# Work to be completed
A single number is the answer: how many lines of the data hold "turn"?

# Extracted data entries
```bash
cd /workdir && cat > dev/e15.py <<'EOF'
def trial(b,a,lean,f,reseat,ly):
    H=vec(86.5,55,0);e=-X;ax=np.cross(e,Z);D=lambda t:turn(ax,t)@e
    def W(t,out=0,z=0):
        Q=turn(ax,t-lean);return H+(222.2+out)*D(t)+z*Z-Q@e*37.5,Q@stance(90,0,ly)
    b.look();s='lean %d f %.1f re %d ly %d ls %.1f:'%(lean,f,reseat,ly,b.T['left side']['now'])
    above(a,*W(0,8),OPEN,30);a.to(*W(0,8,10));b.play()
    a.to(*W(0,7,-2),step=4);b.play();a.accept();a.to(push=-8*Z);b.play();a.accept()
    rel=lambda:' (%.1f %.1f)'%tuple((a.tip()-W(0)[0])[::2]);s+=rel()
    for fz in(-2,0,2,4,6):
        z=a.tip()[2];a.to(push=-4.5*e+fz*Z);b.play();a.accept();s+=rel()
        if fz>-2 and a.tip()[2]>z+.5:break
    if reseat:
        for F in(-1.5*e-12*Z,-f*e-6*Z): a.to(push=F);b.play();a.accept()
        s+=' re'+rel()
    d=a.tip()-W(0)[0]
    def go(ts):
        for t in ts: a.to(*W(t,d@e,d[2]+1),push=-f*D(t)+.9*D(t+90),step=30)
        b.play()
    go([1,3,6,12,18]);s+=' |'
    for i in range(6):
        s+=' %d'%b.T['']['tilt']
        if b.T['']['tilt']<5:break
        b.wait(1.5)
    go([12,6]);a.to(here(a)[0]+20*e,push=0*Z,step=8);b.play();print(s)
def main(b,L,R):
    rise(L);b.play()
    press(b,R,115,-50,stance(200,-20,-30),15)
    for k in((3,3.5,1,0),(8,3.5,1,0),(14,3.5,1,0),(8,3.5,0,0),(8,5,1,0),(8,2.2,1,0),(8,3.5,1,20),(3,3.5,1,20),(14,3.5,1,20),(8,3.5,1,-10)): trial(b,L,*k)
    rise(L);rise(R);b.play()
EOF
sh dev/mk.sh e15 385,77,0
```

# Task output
2